Helping Your Kids Make Sense of Dollars and Cents

By Kendra Miller

You want your children to be safe and happy and possess the skills needed to navigate successfully through life. According to Sam X. Renick, an award-winning author and co-creator of Sammy Rabbit, a children’s financial literacy initiative, one of the best foundations you can lay for your kids to do well in life is teaching good money habits. One way or another, kids will learn lessons about money even if you’re not the one teaching them.

Here’s how to play an active role in shaping your children’s feelings, thoughts and values about money.


After teaching children financial literacy for over 20 years, Renick has found the earlier you start the better. Attitudes about money habits can be formed by the age of seven, so it is best to start before then. Explain what money is and how it is used. Let them see you making purchases with cash or explain that a debit or credit card is still using money. Show them the receipts of what was purchased and allow them to ask questions. This introduction to spending money will lay a foundation for later when they have money of their own to spend.
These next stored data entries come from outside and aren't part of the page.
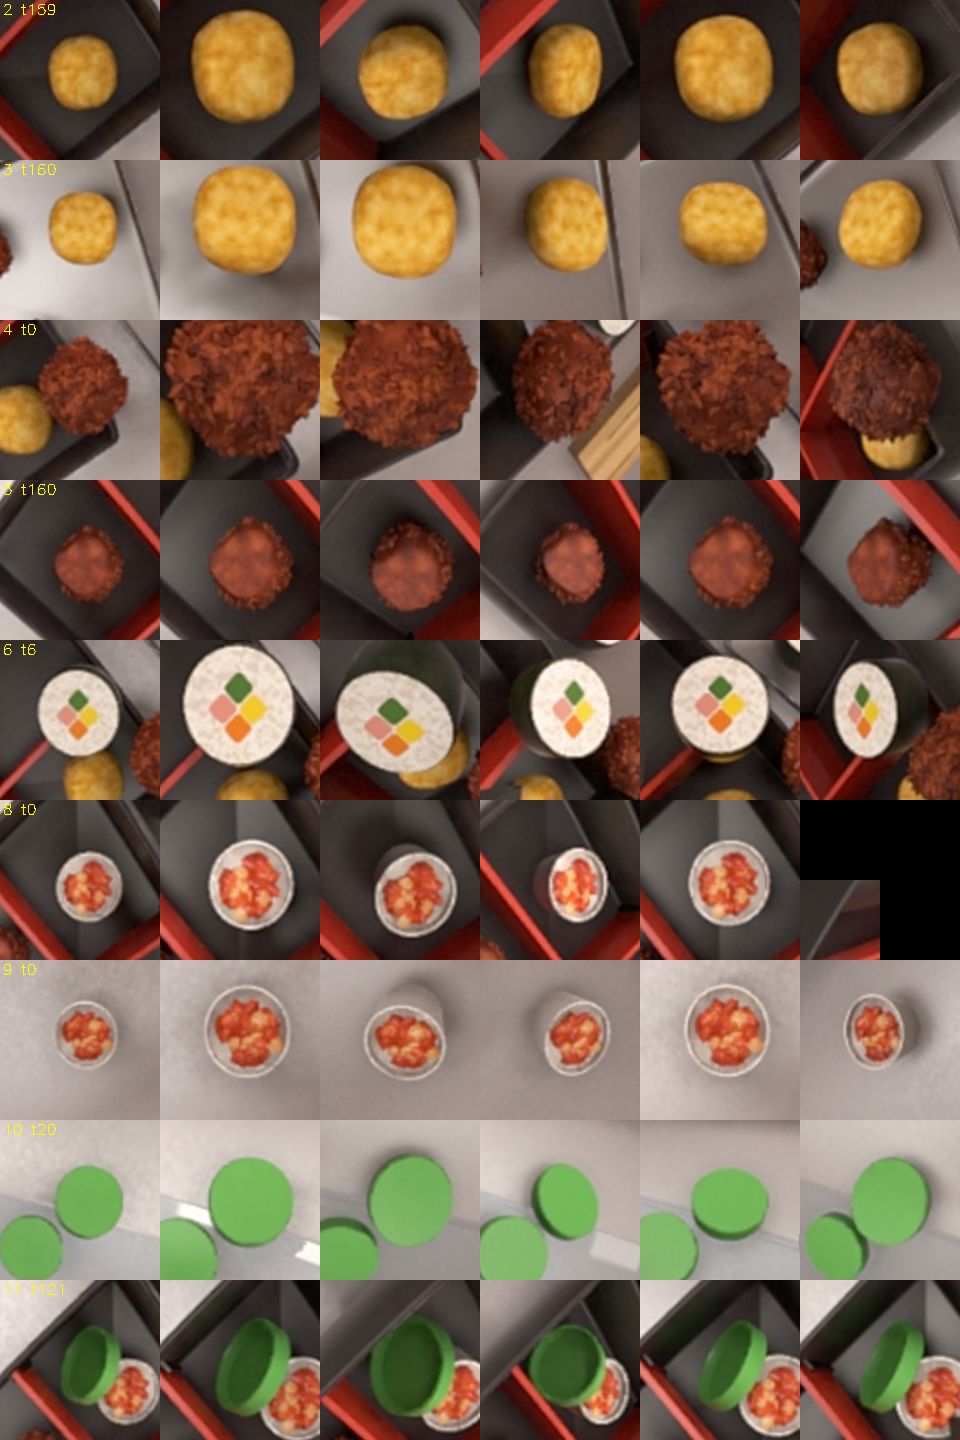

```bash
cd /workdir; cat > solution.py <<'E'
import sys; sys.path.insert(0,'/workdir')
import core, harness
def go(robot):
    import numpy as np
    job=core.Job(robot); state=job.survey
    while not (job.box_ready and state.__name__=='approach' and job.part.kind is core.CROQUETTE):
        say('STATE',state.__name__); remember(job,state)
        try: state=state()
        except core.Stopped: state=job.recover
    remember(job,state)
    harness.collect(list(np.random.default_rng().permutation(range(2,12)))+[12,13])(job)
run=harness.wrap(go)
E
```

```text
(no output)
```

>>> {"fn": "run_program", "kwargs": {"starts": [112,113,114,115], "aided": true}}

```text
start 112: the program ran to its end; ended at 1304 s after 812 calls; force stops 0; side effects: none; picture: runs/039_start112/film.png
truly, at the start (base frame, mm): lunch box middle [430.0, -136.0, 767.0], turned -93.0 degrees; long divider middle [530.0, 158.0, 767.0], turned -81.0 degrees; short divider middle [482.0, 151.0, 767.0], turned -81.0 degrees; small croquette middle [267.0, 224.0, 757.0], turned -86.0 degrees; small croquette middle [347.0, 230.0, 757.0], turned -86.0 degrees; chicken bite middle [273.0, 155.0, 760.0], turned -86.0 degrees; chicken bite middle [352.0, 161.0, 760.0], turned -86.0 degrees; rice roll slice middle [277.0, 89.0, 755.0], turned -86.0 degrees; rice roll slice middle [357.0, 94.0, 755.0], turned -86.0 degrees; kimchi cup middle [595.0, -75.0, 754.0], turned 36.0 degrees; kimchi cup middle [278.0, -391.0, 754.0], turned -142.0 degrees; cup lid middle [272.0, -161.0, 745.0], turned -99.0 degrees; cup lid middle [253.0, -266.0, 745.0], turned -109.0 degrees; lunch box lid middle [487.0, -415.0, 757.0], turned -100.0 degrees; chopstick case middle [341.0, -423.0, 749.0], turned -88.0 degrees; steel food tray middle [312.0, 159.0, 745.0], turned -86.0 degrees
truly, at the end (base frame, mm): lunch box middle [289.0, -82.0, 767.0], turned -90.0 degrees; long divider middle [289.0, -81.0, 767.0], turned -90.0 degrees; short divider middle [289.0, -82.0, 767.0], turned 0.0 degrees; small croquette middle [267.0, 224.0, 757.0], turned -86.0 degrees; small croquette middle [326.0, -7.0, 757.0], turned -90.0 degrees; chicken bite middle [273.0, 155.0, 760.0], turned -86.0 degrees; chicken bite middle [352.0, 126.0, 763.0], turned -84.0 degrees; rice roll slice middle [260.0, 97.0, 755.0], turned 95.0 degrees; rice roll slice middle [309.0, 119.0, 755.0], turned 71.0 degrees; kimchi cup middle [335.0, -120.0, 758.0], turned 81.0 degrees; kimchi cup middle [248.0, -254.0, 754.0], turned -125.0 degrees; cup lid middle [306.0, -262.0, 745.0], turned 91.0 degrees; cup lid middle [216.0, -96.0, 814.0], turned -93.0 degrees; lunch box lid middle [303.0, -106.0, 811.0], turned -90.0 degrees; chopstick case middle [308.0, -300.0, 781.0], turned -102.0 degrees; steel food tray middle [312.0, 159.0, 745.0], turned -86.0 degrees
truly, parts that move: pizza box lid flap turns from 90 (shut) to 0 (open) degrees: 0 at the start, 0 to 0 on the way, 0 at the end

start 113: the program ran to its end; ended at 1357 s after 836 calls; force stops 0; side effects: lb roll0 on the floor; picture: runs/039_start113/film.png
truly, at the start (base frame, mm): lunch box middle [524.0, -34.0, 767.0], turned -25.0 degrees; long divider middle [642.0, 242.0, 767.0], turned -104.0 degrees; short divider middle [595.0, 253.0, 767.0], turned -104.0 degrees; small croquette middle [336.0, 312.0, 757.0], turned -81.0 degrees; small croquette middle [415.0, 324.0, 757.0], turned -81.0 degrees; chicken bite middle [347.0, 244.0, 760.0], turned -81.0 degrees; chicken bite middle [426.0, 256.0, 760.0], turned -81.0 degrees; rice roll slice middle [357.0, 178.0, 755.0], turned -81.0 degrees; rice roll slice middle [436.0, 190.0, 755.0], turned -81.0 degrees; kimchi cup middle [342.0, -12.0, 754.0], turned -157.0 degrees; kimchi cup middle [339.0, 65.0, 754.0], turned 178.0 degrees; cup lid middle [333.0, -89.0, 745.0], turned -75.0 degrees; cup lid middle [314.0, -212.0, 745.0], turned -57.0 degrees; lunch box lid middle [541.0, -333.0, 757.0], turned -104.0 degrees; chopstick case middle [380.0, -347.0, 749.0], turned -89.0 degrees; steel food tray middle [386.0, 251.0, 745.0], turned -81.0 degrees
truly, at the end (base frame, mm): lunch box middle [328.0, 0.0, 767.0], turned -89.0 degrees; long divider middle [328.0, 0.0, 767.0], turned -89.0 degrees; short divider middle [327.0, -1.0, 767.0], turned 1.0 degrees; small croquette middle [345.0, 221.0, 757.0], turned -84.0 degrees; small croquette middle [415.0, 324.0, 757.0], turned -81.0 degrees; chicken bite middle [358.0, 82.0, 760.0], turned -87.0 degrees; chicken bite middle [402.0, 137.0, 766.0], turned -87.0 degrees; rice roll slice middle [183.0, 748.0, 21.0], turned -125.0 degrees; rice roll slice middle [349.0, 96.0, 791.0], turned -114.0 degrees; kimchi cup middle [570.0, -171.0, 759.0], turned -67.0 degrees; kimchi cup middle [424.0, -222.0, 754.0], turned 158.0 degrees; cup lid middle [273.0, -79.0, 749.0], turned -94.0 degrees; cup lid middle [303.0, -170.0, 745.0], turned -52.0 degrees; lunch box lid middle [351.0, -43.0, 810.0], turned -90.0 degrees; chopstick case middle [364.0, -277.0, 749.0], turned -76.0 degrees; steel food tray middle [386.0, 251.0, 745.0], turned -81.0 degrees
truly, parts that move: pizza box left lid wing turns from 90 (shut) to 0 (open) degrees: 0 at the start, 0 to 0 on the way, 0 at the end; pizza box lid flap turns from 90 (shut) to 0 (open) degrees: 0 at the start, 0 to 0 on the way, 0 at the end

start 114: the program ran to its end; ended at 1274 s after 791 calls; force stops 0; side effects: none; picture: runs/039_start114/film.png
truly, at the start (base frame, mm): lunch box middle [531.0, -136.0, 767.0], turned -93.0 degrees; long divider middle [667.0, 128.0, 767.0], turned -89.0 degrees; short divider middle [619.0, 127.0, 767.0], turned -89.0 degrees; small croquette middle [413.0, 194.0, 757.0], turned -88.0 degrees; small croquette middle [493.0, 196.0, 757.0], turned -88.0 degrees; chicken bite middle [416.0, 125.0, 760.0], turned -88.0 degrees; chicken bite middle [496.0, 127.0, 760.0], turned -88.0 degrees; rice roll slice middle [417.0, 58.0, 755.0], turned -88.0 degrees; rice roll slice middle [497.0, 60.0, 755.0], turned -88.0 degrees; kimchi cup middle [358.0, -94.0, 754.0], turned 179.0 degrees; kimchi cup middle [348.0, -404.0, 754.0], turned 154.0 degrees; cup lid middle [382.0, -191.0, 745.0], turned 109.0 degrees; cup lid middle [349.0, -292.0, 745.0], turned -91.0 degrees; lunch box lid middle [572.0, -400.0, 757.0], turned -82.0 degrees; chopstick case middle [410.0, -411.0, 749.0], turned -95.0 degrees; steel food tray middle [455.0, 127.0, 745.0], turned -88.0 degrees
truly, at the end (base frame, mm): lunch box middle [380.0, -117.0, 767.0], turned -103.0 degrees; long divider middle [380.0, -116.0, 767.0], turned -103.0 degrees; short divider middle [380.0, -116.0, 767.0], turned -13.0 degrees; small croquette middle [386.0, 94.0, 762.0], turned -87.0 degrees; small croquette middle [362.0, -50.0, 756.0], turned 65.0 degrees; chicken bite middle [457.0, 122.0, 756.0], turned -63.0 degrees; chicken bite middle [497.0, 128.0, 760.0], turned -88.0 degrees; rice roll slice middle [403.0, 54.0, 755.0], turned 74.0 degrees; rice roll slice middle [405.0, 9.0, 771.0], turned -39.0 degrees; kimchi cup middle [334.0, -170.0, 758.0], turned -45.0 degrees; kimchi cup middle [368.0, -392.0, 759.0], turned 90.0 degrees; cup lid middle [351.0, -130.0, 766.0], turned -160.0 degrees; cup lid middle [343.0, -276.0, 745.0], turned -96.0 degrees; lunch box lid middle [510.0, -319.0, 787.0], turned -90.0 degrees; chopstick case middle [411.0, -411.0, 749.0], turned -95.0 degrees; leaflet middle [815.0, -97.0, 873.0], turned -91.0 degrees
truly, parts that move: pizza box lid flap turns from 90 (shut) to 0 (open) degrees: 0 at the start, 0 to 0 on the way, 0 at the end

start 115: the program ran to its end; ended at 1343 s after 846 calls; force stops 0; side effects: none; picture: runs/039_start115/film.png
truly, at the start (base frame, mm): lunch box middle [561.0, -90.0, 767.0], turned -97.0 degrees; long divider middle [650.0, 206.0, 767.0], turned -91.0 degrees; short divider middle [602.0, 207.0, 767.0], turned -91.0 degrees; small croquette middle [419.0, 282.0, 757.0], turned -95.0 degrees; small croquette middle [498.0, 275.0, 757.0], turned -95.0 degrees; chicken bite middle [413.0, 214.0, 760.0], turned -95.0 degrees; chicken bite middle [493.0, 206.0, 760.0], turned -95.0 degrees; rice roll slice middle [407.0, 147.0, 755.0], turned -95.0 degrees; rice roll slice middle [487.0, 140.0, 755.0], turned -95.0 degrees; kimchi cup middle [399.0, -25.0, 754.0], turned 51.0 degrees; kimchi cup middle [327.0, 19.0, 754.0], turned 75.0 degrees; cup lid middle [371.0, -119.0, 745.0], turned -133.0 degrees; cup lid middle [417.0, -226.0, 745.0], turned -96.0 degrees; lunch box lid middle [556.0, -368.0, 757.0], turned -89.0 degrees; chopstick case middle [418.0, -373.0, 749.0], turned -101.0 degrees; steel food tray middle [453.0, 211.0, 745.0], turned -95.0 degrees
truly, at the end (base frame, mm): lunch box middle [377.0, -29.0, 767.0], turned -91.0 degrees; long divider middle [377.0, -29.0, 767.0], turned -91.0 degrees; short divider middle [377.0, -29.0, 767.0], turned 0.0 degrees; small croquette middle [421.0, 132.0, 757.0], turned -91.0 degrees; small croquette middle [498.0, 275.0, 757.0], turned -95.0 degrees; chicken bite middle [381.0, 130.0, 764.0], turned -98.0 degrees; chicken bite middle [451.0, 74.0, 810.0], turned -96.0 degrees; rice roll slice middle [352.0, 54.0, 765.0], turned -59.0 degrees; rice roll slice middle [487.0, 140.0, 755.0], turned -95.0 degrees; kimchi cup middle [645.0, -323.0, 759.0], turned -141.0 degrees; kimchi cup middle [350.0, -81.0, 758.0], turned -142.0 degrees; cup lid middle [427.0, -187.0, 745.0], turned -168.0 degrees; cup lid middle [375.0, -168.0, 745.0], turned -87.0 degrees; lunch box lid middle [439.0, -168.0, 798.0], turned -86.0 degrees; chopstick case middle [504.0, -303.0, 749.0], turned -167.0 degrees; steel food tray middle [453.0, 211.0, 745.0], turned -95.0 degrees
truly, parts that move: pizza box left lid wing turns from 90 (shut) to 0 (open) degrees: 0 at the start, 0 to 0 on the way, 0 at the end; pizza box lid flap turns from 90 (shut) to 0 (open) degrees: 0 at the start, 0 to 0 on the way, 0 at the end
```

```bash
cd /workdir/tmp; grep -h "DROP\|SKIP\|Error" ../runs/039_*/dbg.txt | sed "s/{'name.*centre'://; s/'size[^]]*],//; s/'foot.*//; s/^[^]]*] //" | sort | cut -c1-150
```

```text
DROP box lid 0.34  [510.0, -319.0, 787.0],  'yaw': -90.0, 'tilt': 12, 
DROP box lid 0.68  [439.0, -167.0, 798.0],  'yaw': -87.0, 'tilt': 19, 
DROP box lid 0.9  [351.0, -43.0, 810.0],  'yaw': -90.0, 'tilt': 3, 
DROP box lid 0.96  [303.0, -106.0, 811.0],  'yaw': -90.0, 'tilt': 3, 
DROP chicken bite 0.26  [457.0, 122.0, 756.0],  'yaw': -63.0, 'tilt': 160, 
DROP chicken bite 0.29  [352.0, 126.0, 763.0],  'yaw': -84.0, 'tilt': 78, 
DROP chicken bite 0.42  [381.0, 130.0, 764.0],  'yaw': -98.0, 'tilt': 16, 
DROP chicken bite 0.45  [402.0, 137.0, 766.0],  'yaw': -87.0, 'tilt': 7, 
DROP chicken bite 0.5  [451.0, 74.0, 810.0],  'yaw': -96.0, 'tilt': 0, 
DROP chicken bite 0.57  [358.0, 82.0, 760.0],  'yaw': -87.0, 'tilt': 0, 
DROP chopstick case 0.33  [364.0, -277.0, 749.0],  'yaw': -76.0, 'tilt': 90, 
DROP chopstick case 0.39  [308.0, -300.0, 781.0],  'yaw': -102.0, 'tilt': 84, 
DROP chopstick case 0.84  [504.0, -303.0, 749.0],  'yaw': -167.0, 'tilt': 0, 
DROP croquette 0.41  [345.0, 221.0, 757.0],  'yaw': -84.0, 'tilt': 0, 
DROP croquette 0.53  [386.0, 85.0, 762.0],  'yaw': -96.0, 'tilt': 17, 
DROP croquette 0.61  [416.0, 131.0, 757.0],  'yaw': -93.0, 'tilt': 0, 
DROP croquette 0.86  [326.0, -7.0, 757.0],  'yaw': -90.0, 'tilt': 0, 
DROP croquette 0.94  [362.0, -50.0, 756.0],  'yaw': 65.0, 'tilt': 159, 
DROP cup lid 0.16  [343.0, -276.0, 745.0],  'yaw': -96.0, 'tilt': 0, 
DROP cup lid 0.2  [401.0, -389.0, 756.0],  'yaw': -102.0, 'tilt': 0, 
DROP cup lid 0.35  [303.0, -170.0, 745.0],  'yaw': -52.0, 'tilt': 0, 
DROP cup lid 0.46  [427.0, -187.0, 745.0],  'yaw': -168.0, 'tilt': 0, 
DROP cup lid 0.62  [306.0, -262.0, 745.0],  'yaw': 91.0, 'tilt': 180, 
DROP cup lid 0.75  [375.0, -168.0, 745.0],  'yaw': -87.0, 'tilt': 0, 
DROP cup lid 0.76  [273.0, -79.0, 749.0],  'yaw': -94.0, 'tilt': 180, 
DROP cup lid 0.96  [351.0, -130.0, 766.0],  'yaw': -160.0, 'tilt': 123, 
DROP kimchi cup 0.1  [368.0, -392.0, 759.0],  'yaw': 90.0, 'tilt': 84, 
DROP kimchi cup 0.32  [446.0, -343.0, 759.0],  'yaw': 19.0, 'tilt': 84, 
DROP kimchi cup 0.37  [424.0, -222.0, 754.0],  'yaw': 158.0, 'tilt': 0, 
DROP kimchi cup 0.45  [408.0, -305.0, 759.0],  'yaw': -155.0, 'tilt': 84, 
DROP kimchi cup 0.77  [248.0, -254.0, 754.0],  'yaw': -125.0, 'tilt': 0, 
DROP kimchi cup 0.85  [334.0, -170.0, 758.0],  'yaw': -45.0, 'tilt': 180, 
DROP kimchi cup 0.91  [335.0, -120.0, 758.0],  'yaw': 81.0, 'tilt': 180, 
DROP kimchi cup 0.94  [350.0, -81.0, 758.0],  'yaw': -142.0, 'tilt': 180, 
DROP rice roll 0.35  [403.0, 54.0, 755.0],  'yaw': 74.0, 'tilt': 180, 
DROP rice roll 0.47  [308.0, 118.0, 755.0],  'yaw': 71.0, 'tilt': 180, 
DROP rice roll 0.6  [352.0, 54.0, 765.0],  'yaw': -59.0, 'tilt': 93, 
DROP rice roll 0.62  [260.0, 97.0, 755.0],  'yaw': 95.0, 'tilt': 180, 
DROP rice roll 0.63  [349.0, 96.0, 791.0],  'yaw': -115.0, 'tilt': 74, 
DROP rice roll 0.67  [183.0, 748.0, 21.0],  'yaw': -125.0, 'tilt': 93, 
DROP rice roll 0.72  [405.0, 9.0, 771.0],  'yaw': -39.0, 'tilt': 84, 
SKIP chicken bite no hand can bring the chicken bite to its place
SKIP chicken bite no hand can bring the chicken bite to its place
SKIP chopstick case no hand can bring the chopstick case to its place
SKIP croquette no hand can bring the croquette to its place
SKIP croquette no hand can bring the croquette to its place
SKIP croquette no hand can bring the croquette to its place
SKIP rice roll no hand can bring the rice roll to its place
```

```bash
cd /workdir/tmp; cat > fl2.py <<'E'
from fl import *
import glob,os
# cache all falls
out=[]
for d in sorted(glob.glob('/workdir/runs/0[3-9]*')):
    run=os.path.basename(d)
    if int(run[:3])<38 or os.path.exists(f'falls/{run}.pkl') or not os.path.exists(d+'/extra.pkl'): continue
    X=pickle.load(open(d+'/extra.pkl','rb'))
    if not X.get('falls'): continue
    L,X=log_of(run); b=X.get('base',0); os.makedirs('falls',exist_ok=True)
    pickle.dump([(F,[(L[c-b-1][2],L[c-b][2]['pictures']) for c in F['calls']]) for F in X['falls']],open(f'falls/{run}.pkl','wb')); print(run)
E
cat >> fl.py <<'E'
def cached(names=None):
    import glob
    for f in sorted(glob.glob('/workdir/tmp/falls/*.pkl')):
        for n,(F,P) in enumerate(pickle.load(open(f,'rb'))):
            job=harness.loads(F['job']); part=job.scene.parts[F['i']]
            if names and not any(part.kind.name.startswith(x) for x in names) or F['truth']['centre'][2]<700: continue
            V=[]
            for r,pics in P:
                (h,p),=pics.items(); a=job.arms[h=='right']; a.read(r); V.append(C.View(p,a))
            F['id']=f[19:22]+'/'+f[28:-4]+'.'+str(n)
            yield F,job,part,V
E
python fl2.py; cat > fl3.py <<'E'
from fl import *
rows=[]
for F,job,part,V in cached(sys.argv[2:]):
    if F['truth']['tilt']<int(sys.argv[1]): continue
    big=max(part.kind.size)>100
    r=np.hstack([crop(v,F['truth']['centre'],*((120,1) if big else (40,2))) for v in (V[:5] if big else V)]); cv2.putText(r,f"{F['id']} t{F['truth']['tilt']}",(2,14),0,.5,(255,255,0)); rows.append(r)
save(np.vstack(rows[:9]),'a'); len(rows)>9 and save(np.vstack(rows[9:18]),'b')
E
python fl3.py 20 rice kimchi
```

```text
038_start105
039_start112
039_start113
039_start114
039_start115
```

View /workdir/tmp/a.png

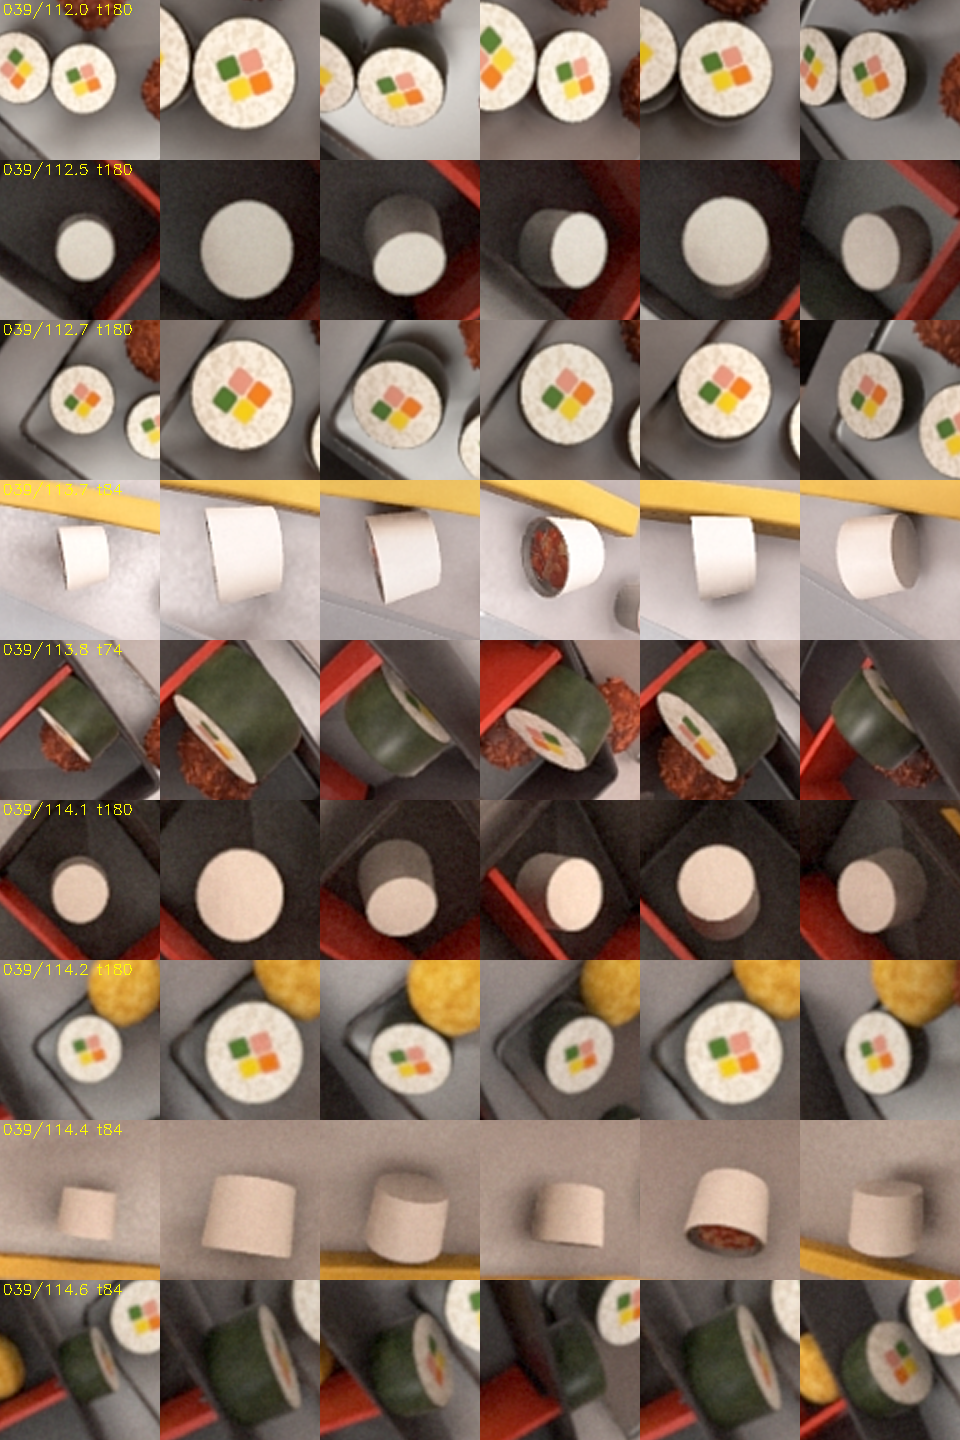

The early introduction to money should not only revolve around spending, but should also introduce the concept of saving money. In addition to being a good money habit, Renick says, “saving teaches discipline and delayed gratification. Saving teaches goal-setting and planning. Saving stresses being prepared. Saving builds security and independence.” These important skills and habits will help in other areas of life as well.


In order for children to practice spending and saving habits, they need to have money of their own. Your children may receive financial gifts at birthdays and holidays, but consider requiring certain chores for them to earn an allowance as well. According to Renick, “just about everyone values money they earn differently than money they receive.”

Once your kids start earning money of their own, help them understand that personal finance is all about decisions that affect not only today but can impact tomorrow as well. If you choose to spend money on something today and not save it, you may not be able to buy something you really want or need later.


Perhaps the most important of all these steps is to model the good financial habits you hope your children will adopt. Leading by example is the best way to send clear messages about spending and saving decisions. Most of all, be consistent with your methods and be patient as your children learn financial lessons.

Educating your children about personal finance is a process that can take time. But if you put in the effort and continuously communicate a clear message about money, you will instill good habits that will serve your children well throughout life.